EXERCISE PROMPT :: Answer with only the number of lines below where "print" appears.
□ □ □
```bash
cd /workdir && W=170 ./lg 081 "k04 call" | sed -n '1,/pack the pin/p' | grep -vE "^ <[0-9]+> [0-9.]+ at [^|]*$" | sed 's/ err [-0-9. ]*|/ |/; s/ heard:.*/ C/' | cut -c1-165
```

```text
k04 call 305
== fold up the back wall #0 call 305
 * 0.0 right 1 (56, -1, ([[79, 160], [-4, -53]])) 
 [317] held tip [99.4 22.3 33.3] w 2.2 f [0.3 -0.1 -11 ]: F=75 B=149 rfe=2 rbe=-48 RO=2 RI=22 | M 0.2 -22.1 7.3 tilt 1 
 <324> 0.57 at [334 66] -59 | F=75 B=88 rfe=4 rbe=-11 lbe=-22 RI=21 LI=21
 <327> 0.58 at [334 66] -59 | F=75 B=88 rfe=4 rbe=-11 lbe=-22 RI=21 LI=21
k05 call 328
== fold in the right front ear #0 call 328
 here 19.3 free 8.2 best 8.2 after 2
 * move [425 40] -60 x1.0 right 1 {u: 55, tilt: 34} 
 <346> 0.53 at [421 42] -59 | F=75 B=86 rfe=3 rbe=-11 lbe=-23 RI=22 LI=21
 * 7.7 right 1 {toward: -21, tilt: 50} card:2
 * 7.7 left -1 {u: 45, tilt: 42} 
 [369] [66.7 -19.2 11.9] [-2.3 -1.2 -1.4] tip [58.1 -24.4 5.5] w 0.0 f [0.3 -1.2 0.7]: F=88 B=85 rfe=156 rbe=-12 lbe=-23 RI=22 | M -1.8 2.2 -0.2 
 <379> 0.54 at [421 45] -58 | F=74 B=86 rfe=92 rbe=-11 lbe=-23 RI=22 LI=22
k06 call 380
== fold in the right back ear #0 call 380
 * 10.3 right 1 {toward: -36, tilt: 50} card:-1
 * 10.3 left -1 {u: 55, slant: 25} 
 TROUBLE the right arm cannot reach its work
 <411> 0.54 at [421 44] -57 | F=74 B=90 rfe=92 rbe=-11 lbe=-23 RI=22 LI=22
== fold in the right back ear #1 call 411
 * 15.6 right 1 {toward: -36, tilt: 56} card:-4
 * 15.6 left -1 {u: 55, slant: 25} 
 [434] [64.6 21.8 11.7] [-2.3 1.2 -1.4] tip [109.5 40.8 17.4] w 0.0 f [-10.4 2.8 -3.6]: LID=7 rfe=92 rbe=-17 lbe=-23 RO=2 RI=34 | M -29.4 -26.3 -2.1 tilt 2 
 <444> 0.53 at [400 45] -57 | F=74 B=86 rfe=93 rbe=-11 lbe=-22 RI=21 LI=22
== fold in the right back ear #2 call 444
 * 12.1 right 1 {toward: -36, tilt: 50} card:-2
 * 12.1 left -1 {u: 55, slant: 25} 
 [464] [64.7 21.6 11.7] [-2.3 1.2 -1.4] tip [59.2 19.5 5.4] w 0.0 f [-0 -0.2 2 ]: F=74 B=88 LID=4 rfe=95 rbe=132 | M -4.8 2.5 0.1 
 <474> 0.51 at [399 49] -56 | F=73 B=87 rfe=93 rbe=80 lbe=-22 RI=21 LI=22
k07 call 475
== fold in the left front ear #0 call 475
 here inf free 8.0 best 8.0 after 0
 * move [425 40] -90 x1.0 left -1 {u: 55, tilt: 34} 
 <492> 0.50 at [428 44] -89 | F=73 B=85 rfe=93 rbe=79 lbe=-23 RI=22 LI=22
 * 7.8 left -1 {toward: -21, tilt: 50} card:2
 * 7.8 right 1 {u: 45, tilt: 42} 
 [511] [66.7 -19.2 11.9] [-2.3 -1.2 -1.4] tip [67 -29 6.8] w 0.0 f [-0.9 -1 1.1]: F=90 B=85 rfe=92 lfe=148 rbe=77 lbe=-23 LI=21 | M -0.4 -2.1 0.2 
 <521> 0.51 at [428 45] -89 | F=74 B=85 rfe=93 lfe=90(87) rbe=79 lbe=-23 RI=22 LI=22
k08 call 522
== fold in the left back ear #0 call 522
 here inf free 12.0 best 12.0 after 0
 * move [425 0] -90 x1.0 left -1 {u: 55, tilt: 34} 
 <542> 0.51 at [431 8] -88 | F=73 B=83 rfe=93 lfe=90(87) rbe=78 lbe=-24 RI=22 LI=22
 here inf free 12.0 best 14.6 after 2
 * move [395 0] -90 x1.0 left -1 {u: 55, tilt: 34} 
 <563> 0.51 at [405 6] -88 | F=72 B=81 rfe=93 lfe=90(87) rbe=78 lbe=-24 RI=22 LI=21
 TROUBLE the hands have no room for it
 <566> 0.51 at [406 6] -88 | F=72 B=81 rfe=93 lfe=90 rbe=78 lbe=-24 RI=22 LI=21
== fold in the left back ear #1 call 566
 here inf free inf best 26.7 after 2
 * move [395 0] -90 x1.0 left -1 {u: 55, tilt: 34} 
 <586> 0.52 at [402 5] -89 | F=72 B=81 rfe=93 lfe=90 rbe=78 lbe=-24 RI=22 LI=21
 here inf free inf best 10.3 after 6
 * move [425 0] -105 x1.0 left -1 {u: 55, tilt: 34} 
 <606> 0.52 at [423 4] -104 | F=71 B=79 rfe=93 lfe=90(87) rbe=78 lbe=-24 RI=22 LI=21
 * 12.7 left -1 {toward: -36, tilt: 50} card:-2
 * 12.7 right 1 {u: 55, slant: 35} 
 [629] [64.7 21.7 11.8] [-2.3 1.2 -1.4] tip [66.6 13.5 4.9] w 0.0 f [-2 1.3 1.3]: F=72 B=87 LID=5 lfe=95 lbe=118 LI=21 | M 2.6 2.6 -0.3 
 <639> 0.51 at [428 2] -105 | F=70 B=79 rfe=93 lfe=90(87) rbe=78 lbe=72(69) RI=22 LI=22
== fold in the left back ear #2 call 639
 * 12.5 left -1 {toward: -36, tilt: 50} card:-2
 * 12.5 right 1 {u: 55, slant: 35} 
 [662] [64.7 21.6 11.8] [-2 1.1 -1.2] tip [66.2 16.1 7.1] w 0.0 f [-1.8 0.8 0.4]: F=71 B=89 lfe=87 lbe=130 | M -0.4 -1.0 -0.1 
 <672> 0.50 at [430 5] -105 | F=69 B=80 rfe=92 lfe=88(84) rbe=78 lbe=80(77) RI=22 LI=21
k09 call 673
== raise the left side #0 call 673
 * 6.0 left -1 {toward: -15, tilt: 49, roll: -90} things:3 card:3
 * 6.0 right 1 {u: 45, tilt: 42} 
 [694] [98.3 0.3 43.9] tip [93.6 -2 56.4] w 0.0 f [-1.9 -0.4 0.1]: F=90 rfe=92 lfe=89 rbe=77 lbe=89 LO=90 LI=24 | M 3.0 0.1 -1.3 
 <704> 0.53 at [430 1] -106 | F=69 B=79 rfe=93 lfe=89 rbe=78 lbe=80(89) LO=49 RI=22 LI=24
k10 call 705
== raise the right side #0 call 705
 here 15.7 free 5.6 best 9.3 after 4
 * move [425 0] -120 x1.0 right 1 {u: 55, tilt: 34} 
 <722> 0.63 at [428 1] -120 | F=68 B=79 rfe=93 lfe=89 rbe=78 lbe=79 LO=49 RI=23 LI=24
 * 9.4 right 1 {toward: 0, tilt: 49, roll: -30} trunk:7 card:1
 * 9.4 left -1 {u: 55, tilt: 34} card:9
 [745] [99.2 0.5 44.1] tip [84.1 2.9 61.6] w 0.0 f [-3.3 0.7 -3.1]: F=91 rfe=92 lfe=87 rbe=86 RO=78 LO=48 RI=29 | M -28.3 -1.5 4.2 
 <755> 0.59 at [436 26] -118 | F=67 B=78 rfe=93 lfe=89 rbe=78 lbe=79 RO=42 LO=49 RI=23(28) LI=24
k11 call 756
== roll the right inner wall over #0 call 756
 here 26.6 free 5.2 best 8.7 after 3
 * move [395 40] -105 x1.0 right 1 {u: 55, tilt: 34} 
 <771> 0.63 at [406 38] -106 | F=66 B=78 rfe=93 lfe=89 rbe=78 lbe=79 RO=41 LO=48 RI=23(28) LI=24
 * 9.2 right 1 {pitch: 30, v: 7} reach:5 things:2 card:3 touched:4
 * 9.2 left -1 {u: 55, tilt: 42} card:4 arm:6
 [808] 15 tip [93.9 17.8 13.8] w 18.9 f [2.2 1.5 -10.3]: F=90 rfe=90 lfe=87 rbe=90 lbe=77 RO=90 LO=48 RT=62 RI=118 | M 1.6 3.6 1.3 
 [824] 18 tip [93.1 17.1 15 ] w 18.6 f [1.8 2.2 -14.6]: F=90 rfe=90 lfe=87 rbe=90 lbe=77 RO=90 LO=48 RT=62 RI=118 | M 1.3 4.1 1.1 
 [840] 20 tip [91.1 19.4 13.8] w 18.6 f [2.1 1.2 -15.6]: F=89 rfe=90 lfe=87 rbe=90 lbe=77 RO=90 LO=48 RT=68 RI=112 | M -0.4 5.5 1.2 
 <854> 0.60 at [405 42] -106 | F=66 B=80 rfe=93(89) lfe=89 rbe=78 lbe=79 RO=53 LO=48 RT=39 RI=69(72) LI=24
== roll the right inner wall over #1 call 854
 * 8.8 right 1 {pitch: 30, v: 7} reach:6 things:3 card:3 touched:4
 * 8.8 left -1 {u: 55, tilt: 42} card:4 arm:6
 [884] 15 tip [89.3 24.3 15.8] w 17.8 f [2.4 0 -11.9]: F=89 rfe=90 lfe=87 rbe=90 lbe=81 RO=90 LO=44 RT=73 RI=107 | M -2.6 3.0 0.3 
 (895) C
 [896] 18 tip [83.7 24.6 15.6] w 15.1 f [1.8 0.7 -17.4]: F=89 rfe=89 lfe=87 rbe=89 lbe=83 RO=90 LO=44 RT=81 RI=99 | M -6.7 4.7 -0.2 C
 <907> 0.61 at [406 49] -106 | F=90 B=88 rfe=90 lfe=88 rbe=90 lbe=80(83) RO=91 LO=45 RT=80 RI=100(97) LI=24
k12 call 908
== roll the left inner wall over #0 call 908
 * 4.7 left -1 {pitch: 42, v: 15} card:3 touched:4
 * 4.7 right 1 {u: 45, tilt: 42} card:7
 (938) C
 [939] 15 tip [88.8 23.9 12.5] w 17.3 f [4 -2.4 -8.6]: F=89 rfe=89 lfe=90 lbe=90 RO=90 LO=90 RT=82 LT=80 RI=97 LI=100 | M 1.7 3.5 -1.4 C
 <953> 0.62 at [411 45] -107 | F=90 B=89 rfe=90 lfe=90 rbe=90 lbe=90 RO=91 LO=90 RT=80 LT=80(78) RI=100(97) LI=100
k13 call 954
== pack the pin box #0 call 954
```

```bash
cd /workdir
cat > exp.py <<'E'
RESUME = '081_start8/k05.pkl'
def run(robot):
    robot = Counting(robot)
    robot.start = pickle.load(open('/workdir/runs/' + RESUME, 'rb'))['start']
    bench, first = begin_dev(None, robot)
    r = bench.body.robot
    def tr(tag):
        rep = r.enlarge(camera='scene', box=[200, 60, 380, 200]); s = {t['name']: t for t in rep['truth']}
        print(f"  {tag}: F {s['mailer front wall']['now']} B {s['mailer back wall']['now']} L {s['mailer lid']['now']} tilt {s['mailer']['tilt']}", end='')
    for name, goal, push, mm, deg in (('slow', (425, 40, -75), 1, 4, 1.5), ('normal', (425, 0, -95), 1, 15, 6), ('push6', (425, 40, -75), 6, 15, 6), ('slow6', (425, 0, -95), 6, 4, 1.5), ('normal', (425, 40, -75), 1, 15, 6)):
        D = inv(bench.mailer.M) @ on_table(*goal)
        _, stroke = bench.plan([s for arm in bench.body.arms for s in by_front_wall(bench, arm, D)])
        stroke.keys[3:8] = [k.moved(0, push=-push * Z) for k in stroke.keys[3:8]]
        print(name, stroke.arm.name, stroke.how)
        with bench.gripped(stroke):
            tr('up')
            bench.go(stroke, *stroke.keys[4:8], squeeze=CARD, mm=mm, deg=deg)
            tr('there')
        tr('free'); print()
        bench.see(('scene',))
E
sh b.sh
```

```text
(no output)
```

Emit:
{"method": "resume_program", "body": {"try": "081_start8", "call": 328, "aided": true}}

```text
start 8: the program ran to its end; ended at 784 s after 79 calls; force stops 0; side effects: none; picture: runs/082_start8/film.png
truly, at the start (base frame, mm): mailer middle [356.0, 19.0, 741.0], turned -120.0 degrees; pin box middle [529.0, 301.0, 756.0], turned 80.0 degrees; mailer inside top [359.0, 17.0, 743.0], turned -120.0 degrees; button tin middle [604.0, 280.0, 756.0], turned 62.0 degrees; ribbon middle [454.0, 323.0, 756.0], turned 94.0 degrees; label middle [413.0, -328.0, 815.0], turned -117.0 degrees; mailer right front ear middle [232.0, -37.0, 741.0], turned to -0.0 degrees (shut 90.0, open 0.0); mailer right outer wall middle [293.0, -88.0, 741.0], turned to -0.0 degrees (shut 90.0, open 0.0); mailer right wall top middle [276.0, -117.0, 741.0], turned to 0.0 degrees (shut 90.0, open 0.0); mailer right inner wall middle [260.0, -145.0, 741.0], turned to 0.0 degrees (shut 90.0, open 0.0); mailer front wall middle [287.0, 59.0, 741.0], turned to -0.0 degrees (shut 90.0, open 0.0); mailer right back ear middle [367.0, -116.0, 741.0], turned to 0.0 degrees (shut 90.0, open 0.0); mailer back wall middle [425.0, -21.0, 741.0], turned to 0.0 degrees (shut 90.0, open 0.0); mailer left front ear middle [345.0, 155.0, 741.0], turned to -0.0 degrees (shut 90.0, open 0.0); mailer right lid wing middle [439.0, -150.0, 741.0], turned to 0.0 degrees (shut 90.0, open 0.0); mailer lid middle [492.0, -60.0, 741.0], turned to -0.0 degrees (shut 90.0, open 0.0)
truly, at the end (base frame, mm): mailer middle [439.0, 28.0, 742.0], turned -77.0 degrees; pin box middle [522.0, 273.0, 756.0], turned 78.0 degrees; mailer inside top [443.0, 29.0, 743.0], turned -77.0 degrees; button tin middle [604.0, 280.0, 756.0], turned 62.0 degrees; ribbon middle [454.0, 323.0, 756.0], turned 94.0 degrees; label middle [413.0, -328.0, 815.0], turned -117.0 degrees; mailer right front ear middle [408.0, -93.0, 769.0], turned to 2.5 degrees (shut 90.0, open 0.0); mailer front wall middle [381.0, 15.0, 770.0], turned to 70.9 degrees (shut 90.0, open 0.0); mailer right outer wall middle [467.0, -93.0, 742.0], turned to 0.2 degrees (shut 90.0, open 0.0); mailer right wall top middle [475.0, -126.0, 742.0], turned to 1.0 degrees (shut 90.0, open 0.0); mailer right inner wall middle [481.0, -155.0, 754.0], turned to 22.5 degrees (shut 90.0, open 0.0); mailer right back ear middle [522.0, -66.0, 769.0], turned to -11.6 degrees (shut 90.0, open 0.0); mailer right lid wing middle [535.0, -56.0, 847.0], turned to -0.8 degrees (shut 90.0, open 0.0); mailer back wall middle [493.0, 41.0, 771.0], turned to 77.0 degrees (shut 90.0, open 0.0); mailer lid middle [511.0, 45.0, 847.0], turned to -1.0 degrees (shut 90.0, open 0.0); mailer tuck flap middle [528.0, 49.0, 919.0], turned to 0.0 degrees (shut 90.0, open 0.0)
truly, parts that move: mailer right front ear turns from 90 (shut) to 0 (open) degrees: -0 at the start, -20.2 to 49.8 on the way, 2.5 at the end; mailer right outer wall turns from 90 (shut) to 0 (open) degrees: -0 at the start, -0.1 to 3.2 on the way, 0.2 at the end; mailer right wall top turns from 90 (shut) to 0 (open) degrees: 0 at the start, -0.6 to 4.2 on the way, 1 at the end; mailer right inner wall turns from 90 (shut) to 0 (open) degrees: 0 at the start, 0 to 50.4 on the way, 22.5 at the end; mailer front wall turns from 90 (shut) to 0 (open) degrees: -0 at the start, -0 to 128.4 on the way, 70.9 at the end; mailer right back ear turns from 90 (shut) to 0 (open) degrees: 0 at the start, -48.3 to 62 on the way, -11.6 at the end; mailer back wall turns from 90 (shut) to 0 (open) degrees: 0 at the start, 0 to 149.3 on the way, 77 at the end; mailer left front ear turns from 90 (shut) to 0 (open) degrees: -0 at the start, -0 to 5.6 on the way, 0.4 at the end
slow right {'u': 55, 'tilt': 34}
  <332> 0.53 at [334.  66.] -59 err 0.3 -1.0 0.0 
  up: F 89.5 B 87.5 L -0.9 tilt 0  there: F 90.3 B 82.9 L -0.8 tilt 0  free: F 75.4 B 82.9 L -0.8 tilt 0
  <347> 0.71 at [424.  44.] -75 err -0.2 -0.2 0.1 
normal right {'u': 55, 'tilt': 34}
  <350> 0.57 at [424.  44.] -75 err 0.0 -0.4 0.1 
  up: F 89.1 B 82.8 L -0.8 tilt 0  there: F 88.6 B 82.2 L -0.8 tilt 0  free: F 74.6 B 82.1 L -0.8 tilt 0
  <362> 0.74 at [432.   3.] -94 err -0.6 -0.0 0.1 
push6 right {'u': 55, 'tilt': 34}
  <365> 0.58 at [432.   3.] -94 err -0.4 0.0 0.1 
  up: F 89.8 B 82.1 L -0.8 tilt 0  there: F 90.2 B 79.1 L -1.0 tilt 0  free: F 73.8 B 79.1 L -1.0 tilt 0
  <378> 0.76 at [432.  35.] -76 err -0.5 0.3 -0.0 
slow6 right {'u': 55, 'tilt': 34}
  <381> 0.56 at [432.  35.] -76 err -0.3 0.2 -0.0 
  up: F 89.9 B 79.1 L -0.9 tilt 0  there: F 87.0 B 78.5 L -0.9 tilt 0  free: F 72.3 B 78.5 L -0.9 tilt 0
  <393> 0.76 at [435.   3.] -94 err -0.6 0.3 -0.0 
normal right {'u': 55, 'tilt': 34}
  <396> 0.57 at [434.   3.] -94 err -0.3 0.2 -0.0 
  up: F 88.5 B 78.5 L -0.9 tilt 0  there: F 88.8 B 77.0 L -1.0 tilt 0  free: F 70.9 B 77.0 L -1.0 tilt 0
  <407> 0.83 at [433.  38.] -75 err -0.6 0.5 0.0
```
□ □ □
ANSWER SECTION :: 3